Nicole Eisenman, Progress Real and Imagined [panel i] (2006) Nicole Eisenman, Progress Real and Imagined [panel i] (2006)

Nicole Eisenman, Progress Real and Imagined [Panel I] (2006)

There are five or six other people in the gallery with me. Everyone is masked, and we avoid each other like repelling magnets. We can’t see each other’s smiles under the face coverings, which creates an air of imagined stand-offishness to add to the physical distancing. There is little affinity, despite us all making the same calculation to visit on a wet Sunday afternoon—and to deem art worth the risk. There is no prescribed route, and I feel guilty doubling back on myself for fear of intercepting another person’s path, so purposely spend a long time in front of each piece. I use the printed programme to guide me through the rooms, paying more attention than usual to the spatial aspects of the curation. In the third room, Nicole Eisenman’s Progress: Real and Imagined dominates. Split into two panels, the first side shows an artist working in a studio onboard a boat, hunched over while the detritus of creation falls and tumbles around them. The second panel resembles an absurdist apocalypse, showing birth, hunting and myriad entwined bodies glowing like embers—it has all the busyness of a Diego Rivera mural, but with parodic elements, like flying hamburgers set against a dusky sky.It feels vaguely comforting to be confronted with this kind of visual strangeness—a distraction from the unreality of the last few months. The exhibition occupies a uniquely transient position: commissioned and curated before the lockdown, but recontextualised for the visiting public in its aftermath. This may never happen again. Art signifying different things as the news unfolds is nothing new, but the sense of upheaval now is so overwhelming and universal that it is impossible to exorcise. In the last room of the exhibition, a canvas by Tschabalala Self achieves the same effect. Her painting of a disproportioned, obtuse-looking NYPD officer, made in 2019, seems to usher us out of the gallery, after months of hanging in an empty room while the outside world redefines him. The viewer’s eyes jump to his black handgun, tight in its holster.

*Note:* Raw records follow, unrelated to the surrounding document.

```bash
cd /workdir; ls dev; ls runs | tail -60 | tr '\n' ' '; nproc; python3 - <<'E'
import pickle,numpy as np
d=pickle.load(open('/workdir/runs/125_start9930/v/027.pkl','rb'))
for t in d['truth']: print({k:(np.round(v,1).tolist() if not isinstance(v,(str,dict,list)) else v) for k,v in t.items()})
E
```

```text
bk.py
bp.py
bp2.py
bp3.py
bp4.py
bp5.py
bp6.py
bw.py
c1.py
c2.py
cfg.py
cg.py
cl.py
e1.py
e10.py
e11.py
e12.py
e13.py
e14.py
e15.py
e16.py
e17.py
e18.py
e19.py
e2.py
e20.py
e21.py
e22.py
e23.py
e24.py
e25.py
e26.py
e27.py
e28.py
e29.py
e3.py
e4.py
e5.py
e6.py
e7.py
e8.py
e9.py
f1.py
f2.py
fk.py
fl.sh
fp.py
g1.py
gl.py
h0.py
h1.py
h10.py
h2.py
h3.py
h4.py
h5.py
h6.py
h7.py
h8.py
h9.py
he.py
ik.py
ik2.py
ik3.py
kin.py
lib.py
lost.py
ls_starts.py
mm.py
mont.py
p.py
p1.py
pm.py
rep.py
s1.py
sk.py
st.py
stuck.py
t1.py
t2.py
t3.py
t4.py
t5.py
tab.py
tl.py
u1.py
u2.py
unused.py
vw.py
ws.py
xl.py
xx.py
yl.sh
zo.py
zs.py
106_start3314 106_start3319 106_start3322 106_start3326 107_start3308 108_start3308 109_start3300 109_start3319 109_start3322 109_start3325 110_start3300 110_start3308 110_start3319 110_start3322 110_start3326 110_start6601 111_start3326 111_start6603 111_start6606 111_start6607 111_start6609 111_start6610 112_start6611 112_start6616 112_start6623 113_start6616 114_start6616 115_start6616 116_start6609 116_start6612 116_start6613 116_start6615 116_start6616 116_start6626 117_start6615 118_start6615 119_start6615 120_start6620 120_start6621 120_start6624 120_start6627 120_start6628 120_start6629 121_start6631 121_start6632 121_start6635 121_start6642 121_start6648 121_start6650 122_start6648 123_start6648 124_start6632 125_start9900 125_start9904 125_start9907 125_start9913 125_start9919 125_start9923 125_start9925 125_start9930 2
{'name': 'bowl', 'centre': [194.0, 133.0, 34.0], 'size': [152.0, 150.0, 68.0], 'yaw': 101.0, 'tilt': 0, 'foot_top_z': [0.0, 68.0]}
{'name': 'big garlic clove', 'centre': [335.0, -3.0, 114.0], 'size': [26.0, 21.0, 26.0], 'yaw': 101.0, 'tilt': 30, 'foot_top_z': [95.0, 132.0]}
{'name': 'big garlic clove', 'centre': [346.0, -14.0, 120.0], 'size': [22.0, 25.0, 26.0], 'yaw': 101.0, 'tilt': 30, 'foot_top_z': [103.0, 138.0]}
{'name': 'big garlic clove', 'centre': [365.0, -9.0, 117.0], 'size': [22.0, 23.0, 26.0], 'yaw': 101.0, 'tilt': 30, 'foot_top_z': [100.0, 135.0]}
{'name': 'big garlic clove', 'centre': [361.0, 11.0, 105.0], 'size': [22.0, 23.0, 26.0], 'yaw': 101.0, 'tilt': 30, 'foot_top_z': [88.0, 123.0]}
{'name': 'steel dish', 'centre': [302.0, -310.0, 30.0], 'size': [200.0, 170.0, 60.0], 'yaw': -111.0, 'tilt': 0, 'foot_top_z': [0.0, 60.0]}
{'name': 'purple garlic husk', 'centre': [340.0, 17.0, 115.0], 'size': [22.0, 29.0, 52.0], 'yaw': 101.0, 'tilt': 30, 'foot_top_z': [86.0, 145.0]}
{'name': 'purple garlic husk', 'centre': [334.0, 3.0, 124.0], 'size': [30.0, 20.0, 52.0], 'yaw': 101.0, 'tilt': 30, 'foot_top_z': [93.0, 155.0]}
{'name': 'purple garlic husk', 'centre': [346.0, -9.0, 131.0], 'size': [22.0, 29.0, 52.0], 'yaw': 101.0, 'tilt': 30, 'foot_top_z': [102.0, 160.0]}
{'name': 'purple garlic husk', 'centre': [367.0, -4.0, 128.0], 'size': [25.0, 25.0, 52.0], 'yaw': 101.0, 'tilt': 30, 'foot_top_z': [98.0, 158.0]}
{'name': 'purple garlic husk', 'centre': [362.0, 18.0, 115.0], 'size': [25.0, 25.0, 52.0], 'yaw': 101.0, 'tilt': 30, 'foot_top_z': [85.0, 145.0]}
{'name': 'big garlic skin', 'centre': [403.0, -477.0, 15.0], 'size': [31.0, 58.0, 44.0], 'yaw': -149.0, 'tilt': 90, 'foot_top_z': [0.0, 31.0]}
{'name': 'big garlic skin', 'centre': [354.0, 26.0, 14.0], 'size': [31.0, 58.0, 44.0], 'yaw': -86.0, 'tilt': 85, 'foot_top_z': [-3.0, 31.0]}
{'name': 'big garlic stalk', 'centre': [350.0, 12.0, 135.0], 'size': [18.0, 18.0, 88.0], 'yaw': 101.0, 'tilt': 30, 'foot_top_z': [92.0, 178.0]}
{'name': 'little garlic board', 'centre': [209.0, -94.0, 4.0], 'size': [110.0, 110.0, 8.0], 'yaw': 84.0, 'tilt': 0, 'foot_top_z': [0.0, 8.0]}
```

Nicole Eisenman, Progress Real and Imagined [Panel II] (2006) Nicole Eisenman, Progress Real and Imagined [Panel II] (2006)

Nicole Eisenman, Progress Real and Imagined [Panel II] (2006)

Exiting the final room, a man ignores the sign to use the lift down to the lobby and walks through a barrier to the free collections. Not every movement can be controlled. That artists, curators and directors will respond to the pandemic in their work is inarguable. Though in a time of crisis, the viewer’s role within perception is heightened. Just by being in the space, visitors are defining its emotional, moral and ethical boundaries. They might see themselves as defiant, sensible, or supportive; in reality, they may be foolish and selfish—even dangerous. But whoever’s advice they are following, and whatever justification they use, they are indeed, for a brief moment, being sustained by art.